In addition, it is possible to reduce temperature variations of the
heating rod.
[0031] Preferably, several radiators are provided in the
longitudinal direction on the heating rod with different and/or
separately adjustable heating power. Thus, axial thermal profiling
of the preform wall, in particular on its inner side, can be
facilitated by selective activation of the individual radiators.
Additionally, time-variation of the axial profiling is possible
without moving the heating rod in the preform.
[0032] Preferably, at least one ceramic layer for the radiation of
infrared light is provided on the heating rod, in particular for
the conversion of bright radiation with a radiation maximum at a
wavelength of less than 2 .mu.m to a longer wavelength radiation
with a wavelength in the range of 2 to 3.5 .mu.m. In this way it is
possible to operate the heating rod completely or partially
passively in that incident bright radiation from the outer side of
the preform passes through its wall onto the heating rod where it
is converted into a radiation which is particularly effective for
heating the inner side of the preform.
[0033] In an embodiment a radiation shield, which can be cooled by
a liquid and/or air flow is provided on the heating rod and/or on
the holding device in order to shield and/or cool the mouth section
against the infrared radiation emitted by the heating rod. In this
way excessive heating of the mouth region is prevented, in
particular in order to ensure stable holding of the preform in the
heating chamber and for a stable shape of the mouth region during
the blow-moulding process.
[0034] In another embodiment the heating chambers are thermally
insulated from one another.
[0035] In a further embodiment the heating chambers are only
thermally insulated towards the outside and are in thermally
interchanging contact with one another.
[0036] In a further embodiment the mouth regions of the preforms
are directly cooled with an air flow. This air flow can be formed
by a blower inside or outside the furnace and can pass through
pipes to the areas to be cooled.
[0037] In a further embodiment the heating chambers are each cooled
by a separate blower.
[0038] In an alternative embodiment the preforms are accommodated
in the heating chamber without being suspended and instead stand in
the perpendicular direction with the mouth region facing
downwards.
[0039] As can be seen from FIG. 1, the furnace 1 according to the
invention is designed as a rotary machine and comprises a pivotably
supported heating wheel 2, on which circumferentially uniformly
distributed heating modules 3 are arranged, the number of which can
deviate from the illustrated example and each of which comprises a
heating chamber 4 for heating in each case one preform 5 as well as
a holding device 7 for holding the preform 5, whereby the holding
device 7 can be moved by a lifting device 9 at least in the axial
direction with regard to the longitudinal axis 5' of the preform 5.

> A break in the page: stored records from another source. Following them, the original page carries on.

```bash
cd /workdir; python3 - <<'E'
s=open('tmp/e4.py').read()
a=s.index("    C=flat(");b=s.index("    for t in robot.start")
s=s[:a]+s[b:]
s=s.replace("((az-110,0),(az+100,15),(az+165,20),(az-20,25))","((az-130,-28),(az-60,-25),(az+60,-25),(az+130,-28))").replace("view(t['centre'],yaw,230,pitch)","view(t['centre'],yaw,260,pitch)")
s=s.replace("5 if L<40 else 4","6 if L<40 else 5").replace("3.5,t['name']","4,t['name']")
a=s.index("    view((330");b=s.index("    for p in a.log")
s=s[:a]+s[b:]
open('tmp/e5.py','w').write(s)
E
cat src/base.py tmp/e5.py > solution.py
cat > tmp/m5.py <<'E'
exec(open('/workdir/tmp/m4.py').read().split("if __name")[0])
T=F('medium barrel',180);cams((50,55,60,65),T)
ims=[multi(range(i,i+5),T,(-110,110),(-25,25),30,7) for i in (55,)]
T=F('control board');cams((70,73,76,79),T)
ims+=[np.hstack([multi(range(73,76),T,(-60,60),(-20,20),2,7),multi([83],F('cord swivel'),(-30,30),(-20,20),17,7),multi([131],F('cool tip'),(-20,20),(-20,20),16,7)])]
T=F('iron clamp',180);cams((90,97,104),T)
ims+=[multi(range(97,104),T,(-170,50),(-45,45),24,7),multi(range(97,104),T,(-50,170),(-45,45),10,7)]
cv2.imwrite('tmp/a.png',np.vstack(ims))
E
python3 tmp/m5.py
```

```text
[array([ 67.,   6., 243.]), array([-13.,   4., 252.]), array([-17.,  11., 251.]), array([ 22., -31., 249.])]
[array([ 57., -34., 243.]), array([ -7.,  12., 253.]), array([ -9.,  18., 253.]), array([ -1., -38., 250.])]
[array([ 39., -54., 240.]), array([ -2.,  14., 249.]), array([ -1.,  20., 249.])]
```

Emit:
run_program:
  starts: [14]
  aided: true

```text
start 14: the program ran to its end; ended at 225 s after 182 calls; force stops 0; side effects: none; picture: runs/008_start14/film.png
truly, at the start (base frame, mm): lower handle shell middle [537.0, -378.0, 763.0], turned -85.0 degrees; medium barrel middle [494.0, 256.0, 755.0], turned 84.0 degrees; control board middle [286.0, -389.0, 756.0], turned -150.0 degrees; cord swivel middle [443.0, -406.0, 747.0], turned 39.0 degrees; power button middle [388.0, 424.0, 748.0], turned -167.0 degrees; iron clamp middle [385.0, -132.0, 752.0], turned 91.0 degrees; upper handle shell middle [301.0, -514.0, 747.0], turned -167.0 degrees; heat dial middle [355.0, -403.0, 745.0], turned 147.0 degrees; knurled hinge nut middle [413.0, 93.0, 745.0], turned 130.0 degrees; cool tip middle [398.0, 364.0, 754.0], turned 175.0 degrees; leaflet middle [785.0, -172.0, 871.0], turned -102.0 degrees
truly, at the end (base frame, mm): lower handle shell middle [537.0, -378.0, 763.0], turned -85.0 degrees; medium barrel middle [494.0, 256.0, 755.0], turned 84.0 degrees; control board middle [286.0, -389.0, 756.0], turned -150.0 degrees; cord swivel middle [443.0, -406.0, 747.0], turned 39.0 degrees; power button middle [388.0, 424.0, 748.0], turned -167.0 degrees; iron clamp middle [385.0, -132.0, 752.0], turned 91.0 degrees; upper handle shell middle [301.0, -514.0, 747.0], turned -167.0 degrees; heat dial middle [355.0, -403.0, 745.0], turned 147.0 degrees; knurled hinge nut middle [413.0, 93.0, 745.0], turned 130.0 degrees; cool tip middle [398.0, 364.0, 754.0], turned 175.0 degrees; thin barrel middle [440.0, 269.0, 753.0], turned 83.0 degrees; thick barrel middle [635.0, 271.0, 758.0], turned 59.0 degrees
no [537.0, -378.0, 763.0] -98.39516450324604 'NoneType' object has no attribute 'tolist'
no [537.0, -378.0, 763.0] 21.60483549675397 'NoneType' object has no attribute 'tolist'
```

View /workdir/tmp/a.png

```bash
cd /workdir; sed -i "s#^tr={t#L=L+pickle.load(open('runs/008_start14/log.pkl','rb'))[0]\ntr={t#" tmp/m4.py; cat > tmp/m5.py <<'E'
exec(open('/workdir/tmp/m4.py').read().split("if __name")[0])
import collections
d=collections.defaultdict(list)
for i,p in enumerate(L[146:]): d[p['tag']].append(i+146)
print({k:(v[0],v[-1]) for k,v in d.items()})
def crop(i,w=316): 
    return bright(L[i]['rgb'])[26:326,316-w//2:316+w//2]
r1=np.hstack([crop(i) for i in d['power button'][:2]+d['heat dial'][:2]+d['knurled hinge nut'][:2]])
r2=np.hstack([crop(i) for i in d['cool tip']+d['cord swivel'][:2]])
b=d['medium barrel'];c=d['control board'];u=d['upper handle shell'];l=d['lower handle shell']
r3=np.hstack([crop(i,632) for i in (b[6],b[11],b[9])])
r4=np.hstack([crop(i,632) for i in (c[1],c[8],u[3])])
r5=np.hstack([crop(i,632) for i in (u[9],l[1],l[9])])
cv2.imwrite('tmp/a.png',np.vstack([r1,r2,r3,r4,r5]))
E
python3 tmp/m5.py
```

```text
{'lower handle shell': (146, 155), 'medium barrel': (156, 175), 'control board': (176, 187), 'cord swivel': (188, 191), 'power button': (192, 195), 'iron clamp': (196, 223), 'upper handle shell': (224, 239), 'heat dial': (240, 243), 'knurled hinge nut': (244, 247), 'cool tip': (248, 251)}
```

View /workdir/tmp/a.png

The holding devices 7 and the lifting devices 9 are adapted such
that each of them can transfer a preform 5 from a conventional
infeed star (not illustrated) and lower it into the heating chamber
4. Furthermore, the heated preform 5 can be transferred from the
holding device 7 and from the lifting device 9 to a conventional
discharge star (not illustrated) for the further processing of the
preform 5.
[0040] As illustrated in FIG. 2, an insulating layer 10 is provided
on each of the heating chambers 4. The insulating layer 10 encloses
the heating chamber 4 preferably with an opening 4a of the heating
chamber for introducing the preform 5 into the heating chamber 4.
In particular, the heating chamber 4 is enclosed by the insulating
layer 10 fully circumferentially with regard to the principal axis
5' of the preform 5 to be introduced. In this way heat interchange
between the heating chambers 4 of the individual heating modules 3
is largely avoided.
[0041] Furthermore, in the heating chamber 4 at least one heating
element 11 is provided for the irradiation of the outer side 5a of
the preform 5. FIG. 2 furthermore shows an optional heating rod 13,
which can be lowered into the preform 5 using the lifting device 9.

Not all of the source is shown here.